For instance, after a skincare brand placed customized content on "Business Is Like This," its Tmall flagship store's search volume surged by 180%, affirming podcasts' unique business logic: "content seeding - mind capture - long-term conversion." This "slow conversion" model may offer more advantages in integrating brand and effect than the "watch and buy immediately" model of short videos in the era of consumption upgrading.
Furthermore, amidst the trust economy, Chinese podcasts are undergoing a value leap from "traffic business" to "trust economy." Surveys and data indicate that users have a high tolerance for podcast advertisements, with only 0.6% of listeners exiting due to ads.
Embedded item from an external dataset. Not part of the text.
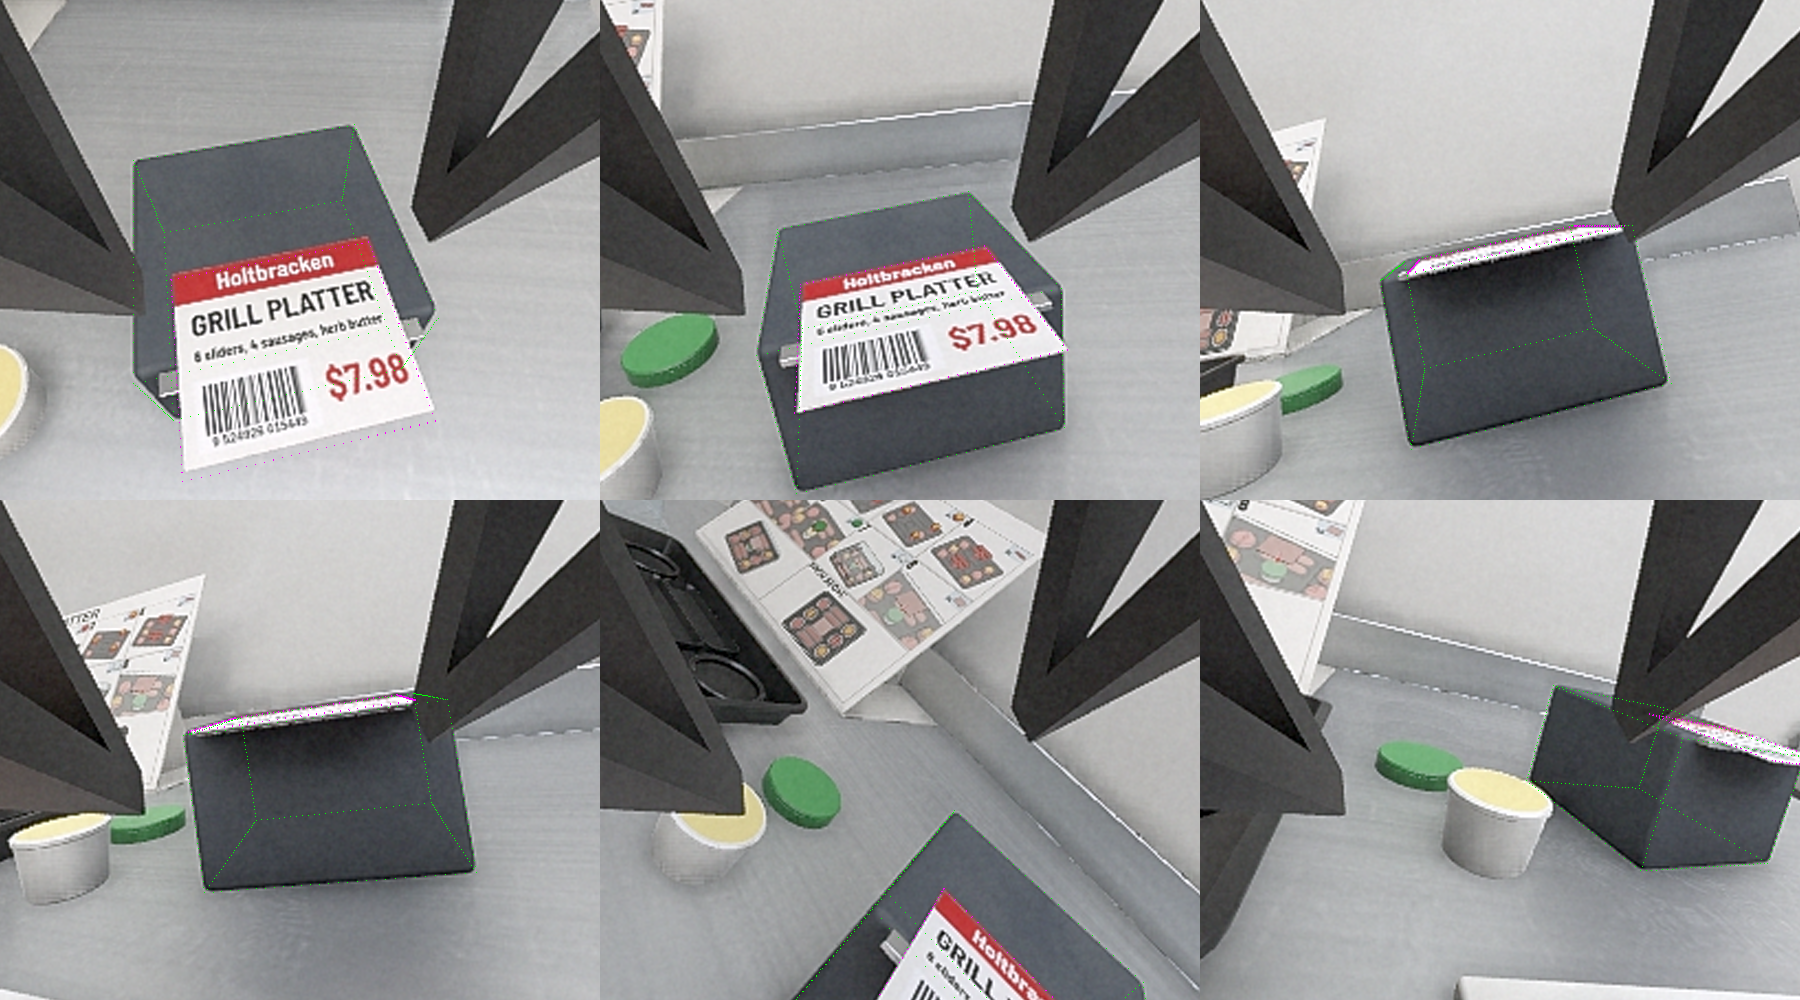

This suggests that the core of podcast commercialization lies not in hard selling but in emotional connections grounded in trust.
The addition of video elements makes this trust-building more multidimensional. When the host steps from behind the sound to in front of the camera, listeners' perception of their personality traits becomes more complete. This new form of social interaction, where "the body is absent but emotions are present," creates emotional stickiness that traditional media struggles to match.
Lastly, there's the visual expression of the market of ideas. Video podcasts are not mere recording processes moved to the screen but rather construct immersive thought fields around personal IPs. The success of "The Joe Rogan Experience" on YouTube demonstrates that the host's charisma, lens expression ability, and deep dialogue skills are core assets.
At this juncture, Bilibili's 1 billion traffic has not only ignited creators' enthusiasm but also sounded the counterattack horn for in-depth content against the era of fragmentation.
Currently, globally, the boundaries between audio, video, and live streaming are blurring, and their ultimate form may transcend both pure audio and traditional video. Bilibili's bet on video podcasts at this time is both a forward-looking judgment on content consumption trends and a strategic attempt to break through the commercialization dilemma.